Design Considerations

  • Allow room for text expansion — Languages like German, French, and Spanish often require 20-30% more space than English text. Design your layouts with flexible containers that can accommodate longer translated text.
  • Use relative widths — Set element widths using percentages rather than fixed pixel values to allow layouts to adapt to varying text lengths.
  • Test all languages — Preview every translated page to check for layout issues, overflow, truncated text, or broken design elements.

SEO Considerations

  • WPML automatically adds hreflang tags to your pages, signaling to search engines which language each page targets.
  • Ensure each translated page has its own unique SEO title and meta description in the target language.
  • Translate URL slugs when possible (WPML supports slug translation) for better international SEO.

Content Management

  • Keep a translation checklist for each page, including all text elements, button labels, image alt text, form labels, and SEO metadata.
  • When you update the original-language page, WPML will flag translations as needing updates. Review and update translated pages promptly.
  • Consider using WPML’s Translation Management module to assign translations to team members or professional translators.

Frequently Asked Questions

Can I Use WPML’s Advanced Translation Editor with Thrive Architect?

WPML’s Advanced Translation Editor works best with standard WordPress content. For Thrive Architect pages, the recommended workflow is to duplicate the page and edit the translated copy directly in the Thrive Architect editor. This ensures the visual layout is preserved correctly.

Do I Need to Redesign Each Translated Page from Scratch?

No. When you duplicate a page for translation through WPML, the entire Thrive Architect layout is copied. You only need to replace the text content with translated text. The design, styling, element positions, and structure remain intact.

Will My Landing Page Template Be Preserved in Translations?

Yes.
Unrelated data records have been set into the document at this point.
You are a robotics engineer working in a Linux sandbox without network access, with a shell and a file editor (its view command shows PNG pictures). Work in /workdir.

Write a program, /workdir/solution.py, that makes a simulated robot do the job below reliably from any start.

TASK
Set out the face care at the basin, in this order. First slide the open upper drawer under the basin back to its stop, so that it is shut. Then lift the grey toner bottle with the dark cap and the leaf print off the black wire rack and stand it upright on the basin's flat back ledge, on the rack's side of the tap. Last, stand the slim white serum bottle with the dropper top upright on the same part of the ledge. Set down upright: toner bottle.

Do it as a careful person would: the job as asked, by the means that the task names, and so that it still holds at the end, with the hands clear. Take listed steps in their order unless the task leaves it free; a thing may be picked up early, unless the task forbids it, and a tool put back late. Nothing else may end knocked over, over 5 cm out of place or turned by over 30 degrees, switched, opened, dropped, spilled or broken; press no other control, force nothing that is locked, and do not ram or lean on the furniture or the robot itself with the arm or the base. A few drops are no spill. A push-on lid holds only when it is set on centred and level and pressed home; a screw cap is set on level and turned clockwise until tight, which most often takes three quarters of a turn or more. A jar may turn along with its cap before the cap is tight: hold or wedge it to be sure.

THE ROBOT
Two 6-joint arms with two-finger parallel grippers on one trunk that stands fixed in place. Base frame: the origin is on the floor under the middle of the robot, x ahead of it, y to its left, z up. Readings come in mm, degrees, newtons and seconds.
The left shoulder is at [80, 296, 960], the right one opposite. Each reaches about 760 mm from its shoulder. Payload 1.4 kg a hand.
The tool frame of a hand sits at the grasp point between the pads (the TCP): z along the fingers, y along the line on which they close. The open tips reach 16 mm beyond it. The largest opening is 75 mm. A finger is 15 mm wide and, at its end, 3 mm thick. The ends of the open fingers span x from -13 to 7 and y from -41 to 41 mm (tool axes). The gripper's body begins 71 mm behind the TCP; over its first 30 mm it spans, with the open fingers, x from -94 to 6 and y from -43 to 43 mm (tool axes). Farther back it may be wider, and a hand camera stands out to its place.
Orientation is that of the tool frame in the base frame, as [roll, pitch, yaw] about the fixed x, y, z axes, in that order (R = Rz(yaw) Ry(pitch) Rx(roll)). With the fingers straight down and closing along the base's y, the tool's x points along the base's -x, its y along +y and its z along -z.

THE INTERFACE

When you duplicate a Thrive Architect landing page for translation, the landing page template and all its design elements are included in the duplicate. The translated page will use the same visual layout as the original.

How Do I Handle Images That Contain Text?

If your images contain text (such as infographics, banners with text overlays, or annotated screenshots), you need to create language-specific versions of those images and swap them in the translated page. Upload the translated images to your WordPress Media Library and replace the originals in the Thrive Architect editor on the translated page.

Does WPML Slow Down My Site?

WPML can add some overhead due to additional database queries. However, when combined with a caching plugin, the performance impact is minimal. Ensure you are using a quality hosting provider and a caching solution to maintain fast page load times.

That’s it! You’ve successfully learned how to translate Thrive Architect content with WPML. By duplicating pages for each language, editing translated copies in the visual editor, managing Global Fields across languages, and adding a language switcher, you can create a fully multilingual website that maintains the same polished design in every language.